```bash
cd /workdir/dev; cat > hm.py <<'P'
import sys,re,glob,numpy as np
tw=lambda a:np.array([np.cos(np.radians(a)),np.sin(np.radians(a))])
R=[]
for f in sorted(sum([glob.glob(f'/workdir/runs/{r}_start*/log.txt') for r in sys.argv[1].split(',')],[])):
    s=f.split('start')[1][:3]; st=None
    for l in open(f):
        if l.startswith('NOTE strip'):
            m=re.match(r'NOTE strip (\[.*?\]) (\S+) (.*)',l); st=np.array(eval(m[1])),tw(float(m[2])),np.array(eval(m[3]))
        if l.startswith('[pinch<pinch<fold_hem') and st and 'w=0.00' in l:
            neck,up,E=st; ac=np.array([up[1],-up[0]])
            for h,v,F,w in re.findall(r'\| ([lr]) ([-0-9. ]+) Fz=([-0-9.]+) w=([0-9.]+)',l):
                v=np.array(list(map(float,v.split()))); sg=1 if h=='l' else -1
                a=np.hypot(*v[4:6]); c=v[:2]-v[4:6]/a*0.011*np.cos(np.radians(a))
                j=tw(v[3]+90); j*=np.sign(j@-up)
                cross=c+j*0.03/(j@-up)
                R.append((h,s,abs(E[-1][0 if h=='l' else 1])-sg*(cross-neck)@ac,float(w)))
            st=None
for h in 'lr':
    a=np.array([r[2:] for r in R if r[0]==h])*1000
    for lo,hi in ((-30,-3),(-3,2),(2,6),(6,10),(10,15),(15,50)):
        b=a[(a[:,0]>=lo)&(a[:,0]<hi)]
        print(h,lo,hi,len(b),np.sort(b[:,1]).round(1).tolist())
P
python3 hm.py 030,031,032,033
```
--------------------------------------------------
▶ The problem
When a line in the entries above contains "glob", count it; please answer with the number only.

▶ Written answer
2